Erst jetzt kam Roberto wieder zu sich, während sein Fieber vielleicht etwas nachließ, doch er blieb tief aufgewühlt von dem, was er gesehen hatte, wie es nach einem Traum geschieht, der uns nicht nur im Geiste, sondern auch im Körper verwirrt zurücklässt.
Er wusste nicht, ob er weinen sollte vor Glück über seine wiedergefundene Liebe oder vor Scham und Reue darüber, dass er – verleitet vom Fieber, das die Gesetze der Gattungen nicht kennt – sein Sakrales Heldenepos in ein laszives Lustspiel hatte umschlagen lassen.
Dieser eine Moment, sagte er sich, wird mir nun wirklich die Hölle eintragen, denn ich bin nicht besser als Judas noch als Ferrante – ja, ich bin kein anderer als Ferrante und habe bisher nichts anderes getan, als mir seine Bosheit zunutze zu machen, um zu träumen, dass ich getan hätte, was zu tun mich nur meine Feigheit immer gehindert hat.
Mag sein, dass ich für meine Sünde nicht zur Rechenschaft gezogen werde, weil nicht ich es war, der da gesündigt hat, sondern der Steinfisch, der mich auf seine Weise hat träumen lassen. Doch wenn ich in eine solche Verirrung geraten bin, ist das gewiss ein Zeichen dafür, dass ich wirklich im Sterben liege. Und ich musste erst auf den Steinfisch warten, um mich zu entschließen, an den Tod zu denken, obwohl doch dieser Gedanke die erste Pflicht eines guten Christenmenschen sein sollte.
Warum habe ich nie an den Tod gedacht noch an den Zorn eines lachenden Gottes? Weil ich mich an die Lehren meiner Philosophen gehalten habe, für die der Tod eine natürliche Notwendigkeit war und Gott derjenige, der in die Unordnung der Atome das Gesetz eingeführt hat, das sie zur Harmonie des Kosmos fügt. Und konnte ein solcher Gott, alsHerr und Meister der Geometrie, die Unordnung der Hölle hervorbringen, sei's auch nur als Strafgericht, und dann über jene Umwälzung aller Umwälzungen lachen?

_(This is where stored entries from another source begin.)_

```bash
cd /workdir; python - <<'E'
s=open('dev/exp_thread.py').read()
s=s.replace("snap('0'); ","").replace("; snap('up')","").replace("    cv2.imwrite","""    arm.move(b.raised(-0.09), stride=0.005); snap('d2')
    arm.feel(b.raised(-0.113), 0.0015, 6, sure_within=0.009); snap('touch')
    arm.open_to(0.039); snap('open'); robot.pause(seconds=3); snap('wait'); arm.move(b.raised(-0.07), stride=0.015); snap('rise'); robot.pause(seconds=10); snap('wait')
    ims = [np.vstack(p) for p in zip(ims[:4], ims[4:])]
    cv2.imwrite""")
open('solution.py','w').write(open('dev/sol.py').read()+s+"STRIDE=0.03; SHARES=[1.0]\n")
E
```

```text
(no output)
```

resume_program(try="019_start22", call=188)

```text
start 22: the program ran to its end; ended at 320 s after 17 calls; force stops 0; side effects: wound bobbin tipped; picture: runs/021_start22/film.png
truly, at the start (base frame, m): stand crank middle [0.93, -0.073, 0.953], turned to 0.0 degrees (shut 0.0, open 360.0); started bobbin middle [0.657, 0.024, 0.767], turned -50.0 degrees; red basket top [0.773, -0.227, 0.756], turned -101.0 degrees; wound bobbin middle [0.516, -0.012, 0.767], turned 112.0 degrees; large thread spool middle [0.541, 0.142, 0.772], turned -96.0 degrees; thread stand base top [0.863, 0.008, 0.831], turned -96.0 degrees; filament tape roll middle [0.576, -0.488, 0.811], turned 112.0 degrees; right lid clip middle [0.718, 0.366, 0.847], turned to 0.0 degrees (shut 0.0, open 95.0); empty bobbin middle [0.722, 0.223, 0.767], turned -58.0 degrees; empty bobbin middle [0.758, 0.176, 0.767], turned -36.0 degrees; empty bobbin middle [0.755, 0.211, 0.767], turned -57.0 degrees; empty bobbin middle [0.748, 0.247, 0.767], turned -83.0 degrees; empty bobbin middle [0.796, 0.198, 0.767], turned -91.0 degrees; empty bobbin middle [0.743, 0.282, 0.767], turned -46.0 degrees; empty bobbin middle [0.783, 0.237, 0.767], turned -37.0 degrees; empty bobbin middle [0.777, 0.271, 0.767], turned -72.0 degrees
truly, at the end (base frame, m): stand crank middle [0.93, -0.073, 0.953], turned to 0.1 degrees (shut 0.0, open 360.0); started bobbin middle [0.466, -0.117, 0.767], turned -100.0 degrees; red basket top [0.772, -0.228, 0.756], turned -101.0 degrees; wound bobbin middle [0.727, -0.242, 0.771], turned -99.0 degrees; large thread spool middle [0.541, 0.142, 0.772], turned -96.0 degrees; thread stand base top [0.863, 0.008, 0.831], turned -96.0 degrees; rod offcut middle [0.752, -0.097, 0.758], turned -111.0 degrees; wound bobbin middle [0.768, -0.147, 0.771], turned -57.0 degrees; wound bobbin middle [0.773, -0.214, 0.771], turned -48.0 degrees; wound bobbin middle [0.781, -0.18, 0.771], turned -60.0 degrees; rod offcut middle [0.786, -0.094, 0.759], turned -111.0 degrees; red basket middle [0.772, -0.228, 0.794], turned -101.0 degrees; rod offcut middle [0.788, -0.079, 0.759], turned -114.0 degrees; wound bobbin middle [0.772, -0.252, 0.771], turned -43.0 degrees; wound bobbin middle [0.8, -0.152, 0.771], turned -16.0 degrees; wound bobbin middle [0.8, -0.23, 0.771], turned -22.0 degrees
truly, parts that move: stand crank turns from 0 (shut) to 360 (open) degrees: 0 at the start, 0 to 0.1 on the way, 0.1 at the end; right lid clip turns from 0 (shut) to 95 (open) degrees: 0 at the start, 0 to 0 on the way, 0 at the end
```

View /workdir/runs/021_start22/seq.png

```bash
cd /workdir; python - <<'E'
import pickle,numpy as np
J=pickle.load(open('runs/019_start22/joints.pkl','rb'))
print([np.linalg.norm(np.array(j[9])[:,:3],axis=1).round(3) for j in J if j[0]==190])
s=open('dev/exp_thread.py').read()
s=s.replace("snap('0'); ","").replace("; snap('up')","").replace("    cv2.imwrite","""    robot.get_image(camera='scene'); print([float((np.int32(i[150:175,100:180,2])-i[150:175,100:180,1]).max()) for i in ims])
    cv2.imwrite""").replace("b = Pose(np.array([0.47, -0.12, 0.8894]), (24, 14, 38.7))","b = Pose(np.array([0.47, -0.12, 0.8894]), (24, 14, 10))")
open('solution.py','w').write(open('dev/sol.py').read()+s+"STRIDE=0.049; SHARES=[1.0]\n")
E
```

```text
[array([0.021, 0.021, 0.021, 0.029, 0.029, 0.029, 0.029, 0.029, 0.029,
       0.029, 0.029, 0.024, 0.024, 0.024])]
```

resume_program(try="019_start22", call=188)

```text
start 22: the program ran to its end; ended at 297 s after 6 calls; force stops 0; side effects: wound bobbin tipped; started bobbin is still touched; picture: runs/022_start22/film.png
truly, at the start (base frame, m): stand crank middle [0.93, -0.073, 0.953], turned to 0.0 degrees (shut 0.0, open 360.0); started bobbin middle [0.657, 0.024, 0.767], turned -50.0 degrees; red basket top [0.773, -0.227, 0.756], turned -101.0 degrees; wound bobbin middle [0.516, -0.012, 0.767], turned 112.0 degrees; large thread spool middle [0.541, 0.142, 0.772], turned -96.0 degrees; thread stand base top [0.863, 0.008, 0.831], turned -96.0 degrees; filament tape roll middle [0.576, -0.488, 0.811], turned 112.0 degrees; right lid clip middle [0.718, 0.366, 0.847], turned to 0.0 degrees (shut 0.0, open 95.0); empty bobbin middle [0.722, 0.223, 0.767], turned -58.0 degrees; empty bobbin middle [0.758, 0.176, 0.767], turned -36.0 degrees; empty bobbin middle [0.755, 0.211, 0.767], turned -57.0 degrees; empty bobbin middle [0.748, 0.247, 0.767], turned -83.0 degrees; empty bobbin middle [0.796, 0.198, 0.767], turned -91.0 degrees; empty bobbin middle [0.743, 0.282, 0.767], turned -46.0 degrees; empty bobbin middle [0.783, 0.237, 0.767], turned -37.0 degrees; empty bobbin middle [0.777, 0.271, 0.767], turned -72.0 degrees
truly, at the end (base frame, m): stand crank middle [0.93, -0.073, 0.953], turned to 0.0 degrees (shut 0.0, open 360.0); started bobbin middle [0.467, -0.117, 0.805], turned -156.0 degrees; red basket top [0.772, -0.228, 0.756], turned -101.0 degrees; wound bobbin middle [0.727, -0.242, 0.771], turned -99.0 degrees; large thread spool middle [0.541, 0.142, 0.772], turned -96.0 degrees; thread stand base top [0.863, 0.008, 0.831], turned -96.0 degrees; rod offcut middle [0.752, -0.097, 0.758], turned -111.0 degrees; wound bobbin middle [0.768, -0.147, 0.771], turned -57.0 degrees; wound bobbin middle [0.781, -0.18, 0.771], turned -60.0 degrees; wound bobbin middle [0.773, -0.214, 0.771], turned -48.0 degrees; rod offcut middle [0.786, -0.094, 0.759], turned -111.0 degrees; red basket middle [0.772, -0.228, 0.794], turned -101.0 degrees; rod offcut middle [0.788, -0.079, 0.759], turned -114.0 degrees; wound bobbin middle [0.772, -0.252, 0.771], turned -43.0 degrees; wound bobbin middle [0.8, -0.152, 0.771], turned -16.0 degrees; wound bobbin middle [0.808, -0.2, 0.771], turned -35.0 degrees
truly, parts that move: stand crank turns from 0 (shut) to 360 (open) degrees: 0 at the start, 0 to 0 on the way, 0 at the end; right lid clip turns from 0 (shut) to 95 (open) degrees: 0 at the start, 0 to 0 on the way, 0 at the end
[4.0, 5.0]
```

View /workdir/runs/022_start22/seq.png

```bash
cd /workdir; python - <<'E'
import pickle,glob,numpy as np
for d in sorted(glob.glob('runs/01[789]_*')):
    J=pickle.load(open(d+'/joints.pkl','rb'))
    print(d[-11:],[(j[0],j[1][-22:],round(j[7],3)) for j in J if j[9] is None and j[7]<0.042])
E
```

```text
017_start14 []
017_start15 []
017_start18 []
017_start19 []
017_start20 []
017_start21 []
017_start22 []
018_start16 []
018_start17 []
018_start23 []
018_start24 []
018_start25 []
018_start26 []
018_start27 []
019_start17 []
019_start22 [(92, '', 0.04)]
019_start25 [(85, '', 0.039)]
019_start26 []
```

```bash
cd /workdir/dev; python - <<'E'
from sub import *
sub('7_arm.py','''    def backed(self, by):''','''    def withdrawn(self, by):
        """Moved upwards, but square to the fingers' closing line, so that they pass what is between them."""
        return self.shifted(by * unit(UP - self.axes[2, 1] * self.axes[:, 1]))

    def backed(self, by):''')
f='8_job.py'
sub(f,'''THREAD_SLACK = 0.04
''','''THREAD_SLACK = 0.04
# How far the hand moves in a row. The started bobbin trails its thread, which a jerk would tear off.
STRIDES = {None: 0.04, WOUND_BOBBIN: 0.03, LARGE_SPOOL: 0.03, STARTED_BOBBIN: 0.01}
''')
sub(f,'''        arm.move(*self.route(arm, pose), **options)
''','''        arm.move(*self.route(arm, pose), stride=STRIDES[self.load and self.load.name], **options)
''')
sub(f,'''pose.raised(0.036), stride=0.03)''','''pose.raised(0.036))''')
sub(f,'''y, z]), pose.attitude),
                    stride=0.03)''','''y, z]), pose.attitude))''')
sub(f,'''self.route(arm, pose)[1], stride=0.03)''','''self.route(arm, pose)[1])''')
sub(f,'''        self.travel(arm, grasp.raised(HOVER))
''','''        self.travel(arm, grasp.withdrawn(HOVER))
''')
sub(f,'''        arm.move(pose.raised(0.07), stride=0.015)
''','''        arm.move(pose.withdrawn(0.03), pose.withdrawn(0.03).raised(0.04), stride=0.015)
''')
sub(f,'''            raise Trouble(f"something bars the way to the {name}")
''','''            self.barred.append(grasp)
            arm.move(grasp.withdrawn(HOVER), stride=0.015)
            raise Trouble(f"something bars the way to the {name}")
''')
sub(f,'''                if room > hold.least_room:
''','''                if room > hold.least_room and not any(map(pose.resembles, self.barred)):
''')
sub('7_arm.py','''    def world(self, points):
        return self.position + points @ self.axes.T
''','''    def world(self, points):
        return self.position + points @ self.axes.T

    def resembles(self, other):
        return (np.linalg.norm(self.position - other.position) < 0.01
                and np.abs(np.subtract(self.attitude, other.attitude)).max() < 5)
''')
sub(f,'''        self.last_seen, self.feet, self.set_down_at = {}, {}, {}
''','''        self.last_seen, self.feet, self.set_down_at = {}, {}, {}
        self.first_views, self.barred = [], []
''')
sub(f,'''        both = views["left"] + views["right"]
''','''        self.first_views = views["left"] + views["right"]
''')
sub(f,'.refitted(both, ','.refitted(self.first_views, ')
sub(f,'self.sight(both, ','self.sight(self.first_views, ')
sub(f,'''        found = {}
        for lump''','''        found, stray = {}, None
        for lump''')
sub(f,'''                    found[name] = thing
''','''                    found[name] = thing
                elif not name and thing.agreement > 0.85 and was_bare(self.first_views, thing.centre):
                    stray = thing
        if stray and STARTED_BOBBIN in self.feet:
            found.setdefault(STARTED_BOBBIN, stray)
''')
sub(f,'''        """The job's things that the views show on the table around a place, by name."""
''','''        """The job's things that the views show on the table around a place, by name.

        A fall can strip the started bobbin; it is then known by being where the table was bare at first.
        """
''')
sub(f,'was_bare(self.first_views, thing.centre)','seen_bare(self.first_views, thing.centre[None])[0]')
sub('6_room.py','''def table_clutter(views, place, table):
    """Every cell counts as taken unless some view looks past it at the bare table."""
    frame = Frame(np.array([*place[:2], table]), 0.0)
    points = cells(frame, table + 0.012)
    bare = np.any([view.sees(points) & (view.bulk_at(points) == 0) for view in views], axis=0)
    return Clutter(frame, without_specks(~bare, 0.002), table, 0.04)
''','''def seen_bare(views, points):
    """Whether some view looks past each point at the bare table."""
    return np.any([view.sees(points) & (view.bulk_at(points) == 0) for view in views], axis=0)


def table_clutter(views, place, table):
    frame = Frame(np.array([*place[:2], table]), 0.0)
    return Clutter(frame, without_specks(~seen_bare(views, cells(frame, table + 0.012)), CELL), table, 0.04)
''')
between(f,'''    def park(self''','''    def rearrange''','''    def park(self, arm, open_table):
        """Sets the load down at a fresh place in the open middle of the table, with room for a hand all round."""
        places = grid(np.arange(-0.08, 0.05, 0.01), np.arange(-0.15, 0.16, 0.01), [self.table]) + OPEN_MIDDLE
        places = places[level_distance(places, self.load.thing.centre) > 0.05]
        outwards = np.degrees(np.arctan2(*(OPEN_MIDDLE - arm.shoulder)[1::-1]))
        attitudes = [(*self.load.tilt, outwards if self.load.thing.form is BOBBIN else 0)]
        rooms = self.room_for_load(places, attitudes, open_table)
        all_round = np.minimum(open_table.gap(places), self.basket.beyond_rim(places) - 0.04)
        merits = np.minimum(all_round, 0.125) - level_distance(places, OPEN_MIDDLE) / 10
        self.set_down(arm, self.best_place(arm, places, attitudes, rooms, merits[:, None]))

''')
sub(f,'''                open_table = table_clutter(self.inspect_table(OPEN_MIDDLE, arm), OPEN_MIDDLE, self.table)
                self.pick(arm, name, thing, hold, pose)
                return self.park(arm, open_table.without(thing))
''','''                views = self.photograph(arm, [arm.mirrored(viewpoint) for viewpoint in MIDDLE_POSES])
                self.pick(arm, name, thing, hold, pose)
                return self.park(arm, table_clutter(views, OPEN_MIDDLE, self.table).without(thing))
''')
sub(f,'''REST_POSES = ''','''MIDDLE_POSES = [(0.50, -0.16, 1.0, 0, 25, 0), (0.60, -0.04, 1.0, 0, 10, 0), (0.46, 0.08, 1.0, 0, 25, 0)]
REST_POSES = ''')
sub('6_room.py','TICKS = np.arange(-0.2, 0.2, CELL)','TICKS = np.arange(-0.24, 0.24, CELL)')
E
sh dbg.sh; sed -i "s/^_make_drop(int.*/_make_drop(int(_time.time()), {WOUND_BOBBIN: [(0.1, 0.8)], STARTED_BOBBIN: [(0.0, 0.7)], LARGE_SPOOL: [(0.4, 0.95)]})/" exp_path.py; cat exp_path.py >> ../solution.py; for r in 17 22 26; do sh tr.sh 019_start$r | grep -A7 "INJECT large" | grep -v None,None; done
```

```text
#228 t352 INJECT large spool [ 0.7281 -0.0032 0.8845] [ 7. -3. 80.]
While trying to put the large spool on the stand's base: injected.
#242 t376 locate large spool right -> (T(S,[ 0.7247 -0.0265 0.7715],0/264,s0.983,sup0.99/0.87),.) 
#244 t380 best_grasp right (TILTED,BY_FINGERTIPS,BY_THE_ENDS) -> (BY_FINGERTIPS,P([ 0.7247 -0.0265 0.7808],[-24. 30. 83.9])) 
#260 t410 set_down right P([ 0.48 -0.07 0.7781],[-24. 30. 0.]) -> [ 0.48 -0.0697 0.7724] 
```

Nein, Gott lacht nicht, sagte sich Roberto. Er gehorcht dem Gesetz, das er selbst gewollt hat und dem zufolge die Ordnung unseres Körpers zerfällt, so wie mein Körper sich gewiss schon zersetzt in diesem allgemeinen Zerfall. Und schon sah er Würmer dicht vor seinem Munde kriechen, aber diesmal waren es keine Ausgeburten seines Deliriums, sondern Wesen, die sich durch Spontanzeugung im Schmutz der Hühner gebildet hatten als Sprösslinge ihrer Exkremente.
Da hieß er diese Boten der Verwesung willkommen, denn er begriff nun, dass dieses langsame Aufgehen in der viskosen Materie als das Ende allen Leidens erlebt werden musste, in Einklang mit dem Willen der Natur und des sie lenkenden Himmels.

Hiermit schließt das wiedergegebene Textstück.